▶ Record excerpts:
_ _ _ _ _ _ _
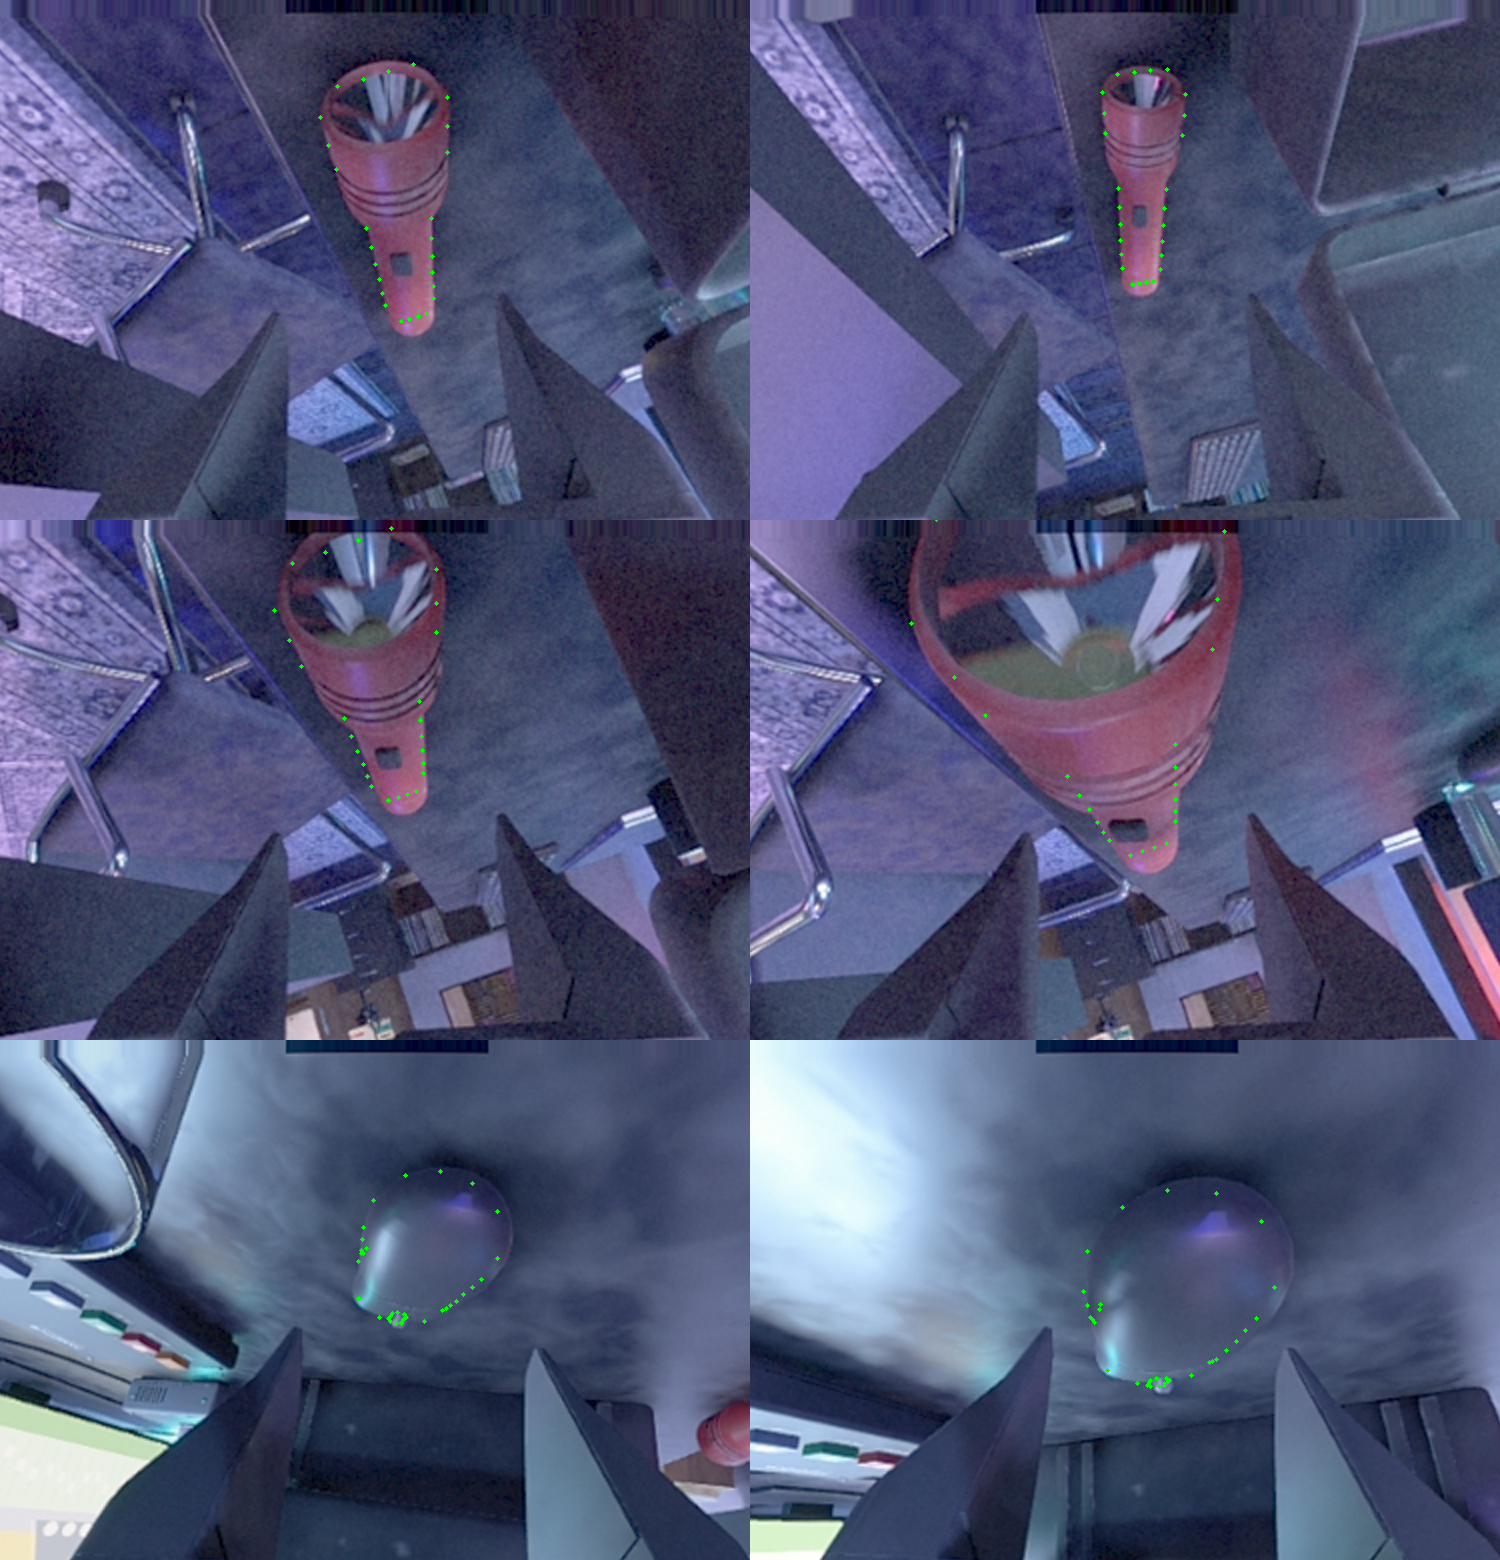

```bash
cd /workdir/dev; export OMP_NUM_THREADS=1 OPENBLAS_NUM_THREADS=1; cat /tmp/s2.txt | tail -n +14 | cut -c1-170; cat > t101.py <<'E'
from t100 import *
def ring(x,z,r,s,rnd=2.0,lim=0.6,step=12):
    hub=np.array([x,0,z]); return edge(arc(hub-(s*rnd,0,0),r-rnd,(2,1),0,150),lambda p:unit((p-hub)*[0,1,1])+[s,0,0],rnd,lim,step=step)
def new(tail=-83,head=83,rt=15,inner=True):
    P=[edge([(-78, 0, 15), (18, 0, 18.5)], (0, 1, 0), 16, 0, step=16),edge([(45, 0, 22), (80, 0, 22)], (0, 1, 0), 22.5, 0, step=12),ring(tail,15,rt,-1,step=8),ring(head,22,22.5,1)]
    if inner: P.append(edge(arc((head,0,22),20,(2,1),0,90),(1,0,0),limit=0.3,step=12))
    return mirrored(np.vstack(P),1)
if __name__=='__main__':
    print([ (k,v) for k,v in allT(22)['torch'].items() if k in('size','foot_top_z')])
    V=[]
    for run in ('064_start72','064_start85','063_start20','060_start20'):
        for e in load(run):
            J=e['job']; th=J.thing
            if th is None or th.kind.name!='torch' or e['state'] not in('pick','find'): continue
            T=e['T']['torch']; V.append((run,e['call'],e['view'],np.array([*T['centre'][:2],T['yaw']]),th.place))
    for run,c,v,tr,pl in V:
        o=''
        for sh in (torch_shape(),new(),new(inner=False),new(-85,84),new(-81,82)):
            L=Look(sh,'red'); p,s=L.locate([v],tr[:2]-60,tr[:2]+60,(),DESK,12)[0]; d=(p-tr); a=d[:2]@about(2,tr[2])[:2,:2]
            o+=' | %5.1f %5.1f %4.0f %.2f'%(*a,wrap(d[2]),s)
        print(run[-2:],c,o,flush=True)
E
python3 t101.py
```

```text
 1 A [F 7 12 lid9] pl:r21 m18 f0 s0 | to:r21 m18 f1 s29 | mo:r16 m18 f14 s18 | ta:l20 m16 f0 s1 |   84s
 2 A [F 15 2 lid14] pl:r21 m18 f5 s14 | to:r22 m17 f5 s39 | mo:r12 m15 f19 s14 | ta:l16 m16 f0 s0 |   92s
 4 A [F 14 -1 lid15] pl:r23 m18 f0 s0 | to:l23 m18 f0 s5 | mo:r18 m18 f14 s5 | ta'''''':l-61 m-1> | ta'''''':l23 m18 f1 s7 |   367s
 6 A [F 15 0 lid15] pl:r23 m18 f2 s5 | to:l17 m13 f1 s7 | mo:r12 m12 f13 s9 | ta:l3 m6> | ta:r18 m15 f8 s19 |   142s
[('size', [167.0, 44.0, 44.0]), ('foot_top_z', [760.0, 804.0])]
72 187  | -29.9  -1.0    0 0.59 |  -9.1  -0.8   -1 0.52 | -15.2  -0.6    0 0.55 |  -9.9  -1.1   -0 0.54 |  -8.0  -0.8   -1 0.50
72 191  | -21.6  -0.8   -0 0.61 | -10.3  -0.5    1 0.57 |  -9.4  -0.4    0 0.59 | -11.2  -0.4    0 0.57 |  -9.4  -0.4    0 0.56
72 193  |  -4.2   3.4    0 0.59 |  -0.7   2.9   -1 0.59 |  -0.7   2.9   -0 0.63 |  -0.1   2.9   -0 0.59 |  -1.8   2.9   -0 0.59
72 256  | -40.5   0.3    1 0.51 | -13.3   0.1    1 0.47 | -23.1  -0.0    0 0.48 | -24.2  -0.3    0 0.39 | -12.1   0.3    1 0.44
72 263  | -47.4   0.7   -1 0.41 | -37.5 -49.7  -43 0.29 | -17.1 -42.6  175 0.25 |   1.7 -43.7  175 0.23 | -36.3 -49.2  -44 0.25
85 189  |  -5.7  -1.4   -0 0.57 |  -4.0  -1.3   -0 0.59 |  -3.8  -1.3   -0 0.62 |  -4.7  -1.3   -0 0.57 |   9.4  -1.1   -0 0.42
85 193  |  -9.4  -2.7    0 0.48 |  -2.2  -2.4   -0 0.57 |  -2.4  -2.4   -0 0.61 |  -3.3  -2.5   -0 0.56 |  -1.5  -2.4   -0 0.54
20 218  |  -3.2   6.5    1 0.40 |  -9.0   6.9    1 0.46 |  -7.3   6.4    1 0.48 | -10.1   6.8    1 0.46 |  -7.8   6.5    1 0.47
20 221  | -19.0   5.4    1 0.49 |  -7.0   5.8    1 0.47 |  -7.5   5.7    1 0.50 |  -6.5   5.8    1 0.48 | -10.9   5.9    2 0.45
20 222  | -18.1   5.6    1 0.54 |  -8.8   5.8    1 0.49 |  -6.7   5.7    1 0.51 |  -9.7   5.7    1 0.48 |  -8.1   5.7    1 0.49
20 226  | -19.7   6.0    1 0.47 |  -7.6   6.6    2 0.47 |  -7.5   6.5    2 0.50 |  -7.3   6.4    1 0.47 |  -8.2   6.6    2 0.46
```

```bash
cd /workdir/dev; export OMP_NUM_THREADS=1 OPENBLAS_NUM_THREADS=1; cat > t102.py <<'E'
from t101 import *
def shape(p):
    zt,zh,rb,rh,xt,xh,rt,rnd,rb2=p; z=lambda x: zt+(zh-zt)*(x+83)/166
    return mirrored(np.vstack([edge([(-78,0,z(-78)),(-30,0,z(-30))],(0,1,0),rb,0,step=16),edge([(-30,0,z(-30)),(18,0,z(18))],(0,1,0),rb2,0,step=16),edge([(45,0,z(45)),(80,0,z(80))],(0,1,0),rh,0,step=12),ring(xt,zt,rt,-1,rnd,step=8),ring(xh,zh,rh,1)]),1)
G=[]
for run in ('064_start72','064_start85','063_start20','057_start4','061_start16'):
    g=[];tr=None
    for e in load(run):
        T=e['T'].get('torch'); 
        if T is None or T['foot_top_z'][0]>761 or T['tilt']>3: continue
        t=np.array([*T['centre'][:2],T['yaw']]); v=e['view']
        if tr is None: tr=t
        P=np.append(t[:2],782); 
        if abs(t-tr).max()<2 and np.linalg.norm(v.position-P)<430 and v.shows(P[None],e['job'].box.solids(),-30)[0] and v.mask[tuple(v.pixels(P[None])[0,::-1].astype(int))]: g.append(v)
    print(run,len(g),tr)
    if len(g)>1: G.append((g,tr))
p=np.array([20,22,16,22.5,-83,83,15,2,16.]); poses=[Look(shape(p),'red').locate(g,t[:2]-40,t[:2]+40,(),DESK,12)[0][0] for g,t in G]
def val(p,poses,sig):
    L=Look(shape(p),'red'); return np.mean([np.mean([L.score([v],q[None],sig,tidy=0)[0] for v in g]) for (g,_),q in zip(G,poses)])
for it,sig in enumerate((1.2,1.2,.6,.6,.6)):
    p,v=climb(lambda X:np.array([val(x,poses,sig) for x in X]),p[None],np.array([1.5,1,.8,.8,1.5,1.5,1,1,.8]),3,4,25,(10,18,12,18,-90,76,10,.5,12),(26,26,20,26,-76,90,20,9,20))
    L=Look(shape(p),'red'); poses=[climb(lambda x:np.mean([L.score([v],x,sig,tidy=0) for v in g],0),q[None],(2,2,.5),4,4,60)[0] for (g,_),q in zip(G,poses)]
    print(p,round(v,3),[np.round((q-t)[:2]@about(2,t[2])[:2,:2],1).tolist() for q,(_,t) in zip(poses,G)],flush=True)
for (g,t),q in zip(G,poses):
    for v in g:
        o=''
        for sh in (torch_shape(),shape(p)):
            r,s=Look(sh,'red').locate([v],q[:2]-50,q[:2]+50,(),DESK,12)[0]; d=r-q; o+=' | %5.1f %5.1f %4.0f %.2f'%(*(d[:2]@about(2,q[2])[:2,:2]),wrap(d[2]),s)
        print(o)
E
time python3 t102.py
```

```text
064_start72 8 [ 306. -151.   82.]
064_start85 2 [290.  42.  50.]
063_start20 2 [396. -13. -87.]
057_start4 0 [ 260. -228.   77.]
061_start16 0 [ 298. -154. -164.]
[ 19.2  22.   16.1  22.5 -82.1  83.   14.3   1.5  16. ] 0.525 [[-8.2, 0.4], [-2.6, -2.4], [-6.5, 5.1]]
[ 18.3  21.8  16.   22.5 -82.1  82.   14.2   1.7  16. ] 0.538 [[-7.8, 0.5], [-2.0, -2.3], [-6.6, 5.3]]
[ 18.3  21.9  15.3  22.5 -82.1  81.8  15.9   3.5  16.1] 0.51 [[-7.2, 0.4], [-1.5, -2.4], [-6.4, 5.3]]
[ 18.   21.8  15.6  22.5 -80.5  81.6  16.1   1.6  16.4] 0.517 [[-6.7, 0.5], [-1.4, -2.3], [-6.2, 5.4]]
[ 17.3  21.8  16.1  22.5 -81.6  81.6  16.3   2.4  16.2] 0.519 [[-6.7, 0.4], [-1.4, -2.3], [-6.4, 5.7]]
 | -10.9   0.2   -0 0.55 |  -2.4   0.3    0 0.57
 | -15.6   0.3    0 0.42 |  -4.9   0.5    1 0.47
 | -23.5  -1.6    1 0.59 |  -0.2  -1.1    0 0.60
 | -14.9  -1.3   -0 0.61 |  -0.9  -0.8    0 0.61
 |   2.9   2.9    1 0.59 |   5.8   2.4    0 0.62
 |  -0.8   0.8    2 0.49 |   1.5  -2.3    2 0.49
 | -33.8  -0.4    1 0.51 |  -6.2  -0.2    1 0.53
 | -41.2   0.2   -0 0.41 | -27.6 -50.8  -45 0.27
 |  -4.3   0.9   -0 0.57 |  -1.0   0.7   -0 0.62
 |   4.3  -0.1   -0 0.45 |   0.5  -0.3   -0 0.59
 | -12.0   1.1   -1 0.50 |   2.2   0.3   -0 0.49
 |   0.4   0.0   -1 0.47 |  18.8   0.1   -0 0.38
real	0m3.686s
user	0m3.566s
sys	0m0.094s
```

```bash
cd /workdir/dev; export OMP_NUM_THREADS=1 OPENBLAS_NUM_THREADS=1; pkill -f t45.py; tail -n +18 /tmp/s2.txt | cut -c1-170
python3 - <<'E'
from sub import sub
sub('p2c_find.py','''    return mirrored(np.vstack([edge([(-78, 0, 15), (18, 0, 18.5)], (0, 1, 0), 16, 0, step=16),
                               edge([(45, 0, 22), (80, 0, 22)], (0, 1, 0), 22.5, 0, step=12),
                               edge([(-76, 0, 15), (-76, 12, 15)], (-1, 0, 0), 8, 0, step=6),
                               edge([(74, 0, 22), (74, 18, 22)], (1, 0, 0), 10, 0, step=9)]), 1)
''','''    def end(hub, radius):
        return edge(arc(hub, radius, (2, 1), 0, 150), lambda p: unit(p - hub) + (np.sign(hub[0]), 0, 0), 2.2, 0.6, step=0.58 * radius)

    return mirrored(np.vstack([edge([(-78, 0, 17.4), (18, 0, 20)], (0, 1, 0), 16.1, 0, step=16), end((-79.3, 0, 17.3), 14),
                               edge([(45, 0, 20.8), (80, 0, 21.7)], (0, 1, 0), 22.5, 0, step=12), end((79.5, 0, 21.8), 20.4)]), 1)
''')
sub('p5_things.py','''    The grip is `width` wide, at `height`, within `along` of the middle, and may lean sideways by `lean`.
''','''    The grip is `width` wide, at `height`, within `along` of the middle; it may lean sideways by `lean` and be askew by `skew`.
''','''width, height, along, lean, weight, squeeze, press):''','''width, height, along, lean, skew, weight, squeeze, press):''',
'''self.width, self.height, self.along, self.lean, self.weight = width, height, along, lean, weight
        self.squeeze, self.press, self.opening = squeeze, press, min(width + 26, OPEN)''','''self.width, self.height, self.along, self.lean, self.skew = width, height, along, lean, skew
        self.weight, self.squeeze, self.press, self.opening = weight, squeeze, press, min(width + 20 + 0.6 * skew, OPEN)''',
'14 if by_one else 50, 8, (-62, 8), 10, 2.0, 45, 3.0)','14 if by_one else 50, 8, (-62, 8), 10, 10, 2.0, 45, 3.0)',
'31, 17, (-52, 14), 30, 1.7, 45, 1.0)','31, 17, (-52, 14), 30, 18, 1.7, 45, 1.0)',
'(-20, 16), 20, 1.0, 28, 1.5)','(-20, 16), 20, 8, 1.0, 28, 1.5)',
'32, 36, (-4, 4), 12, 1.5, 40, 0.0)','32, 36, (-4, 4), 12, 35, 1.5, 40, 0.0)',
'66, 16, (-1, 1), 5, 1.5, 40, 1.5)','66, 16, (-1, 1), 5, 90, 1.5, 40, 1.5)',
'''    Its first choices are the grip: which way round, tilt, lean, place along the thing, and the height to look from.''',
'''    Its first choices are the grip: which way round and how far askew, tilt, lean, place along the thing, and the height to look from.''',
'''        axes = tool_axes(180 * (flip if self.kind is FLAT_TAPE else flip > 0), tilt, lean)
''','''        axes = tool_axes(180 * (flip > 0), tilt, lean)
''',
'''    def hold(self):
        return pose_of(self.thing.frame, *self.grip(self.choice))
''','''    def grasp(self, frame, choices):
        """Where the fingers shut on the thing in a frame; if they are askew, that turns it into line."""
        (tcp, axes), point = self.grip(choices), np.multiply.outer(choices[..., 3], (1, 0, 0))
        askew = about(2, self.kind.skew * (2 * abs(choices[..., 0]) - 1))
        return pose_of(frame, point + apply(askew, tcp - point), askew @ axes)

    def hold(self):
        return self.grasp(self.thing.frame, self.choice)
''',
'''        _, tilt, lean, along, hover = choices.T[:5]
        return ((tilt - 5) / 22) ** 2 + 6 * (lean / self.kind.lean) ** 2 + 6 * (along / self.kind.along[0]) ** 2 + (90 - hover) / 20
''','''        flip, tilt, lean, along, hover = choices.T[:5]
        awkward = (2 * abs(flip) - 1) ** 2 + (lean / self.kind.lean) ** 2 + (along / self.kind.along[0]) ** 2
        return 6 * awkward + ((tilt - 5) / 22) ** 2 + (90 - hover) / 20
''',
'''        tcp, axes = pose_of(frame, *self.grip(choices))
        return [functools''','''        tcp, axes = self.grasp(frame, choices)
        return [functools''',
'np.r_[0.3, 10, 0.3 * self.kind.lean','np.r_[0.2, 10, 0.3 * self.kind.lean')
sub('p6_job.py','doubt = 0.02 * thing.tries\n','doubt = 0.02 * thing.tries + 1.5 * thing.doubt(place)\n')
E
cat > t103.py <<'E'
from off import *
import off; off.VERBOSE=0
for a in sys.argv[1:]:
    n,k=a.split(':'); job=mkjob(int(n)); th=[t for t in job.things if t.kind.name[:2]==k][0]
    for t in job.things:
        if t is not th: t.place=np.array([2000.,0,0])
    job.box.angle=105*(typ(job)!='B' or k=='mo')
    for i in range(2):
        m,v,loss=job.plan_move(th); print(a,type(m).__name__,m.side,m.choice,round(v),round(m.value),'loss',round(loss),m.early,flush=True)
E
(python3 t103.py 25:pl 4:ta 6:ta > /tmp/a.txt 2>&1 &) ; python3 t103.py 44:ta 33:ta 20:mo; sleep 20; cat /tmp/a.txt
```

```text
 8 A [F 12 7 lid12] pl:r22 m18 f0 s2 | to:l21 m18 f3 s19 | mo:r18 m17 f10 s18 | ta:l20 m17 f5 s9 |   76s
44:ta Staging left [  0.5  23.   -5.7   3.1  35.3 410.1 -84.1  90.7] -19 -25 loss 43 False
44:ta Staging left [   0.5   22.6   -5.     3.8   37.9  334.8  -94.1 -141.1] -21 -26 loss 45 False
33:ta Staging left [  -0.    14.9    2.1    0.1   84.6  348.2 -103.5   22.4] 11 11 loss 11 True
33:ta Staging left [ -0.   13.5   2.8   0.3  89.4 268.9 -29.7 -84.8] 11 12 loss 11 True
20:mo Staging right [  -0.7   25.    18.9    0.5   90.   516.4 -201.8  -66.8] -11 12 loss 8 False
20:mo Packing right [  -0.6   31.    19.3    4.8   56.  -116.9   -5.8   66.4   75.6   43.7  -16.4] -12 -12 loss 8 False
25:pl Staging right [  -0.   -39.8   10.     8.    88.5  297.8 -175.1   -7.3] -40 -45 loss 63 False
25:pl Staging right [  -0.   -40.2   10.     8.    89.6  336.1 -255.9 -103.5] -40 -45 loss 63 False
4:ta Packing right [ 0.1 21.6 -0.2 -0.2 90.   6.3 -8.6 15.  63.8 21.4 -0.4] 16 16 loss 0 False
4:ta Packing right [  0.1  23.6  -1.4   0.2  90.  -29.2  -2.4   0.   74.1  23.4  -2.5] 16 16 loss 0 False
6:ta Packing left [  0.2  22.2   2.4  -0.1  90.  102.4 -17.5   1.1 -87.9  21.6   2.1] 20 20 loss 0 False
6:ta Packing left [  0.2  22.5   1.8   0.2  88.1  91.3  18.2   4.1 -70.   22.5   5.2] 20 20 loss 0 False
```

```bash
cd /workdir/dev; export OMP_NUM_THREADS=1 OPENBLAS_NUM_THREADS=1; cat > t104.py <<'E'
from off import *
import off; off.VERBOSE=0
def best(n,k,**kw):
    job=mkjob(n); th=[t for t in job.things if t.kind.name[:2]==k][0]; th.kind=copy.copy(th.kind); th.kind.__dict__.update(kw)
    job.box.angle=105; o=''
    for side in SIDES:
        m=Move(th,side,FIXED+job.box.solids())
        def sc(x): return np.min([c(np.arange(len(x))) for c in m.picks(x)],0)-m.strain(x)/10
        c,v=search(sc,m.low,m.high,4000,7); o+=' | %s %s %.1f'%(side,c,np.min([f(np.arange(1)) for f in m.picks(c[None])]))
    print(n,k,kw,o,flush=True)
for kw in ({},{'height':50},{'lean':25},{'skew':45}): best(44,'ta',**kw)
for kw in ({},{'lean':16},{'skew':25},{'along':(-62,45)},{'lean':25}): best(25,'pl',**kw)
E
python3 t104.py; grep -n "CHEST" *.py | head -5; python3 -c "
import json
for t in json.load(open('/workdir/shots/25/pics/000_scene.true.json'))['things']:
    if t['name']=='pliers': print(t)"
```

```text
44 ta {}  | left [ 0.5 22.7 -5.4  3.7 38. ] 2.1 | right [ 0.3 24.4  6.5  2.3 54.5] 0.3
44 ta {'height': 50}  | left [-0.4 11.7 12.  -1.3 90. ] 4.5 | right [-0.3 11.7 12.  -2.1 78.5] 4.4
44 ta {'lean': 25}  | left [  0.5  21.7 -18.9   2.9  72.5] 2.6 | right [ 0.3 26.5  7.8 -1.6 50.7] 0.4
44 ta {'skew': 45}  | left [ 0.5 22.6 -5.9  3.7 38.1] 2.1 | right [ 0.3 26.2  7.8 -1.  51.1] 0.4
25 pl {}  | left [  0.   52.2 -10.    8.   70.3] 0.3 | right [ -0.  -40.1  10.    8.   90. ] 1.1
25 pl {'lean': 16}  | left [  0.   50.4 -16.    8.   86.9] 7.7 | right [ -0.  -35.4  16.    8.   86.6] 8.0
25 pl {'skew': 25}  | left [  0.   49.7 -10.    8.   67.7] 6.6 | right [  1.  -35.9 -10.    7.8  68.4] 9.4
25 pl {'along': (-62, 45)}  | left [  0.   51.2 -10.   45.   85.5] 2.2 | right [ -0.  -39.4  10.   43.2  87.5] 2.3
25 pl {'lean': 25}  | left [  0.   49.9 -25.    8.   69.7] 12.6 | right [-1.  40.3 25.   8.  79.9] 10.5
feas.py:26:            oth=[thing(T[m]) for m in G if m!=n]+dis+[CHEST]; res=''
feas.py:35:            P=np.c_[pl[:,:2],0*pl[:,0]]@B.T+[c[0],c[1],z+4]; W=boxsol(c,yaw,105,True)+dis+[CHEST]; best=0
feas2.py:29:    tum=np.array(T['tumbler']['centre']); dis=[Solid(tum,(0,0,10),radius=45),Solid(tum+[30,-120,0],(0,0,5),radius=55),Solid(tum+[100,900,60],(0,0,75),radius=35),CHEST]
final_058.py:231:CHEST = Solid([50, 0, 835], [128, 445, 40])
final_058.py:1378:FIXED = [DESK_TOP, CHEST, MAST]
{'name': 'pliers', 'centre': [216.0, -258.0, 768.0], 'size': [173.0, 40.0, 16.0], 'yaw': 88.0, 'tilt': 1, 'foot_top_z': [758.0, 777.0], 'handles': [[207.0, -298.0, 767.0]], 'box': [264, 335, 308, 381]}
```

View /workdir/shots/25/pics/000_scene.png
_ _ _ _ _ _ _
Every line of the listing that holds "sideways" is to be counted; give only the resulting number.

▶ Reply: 2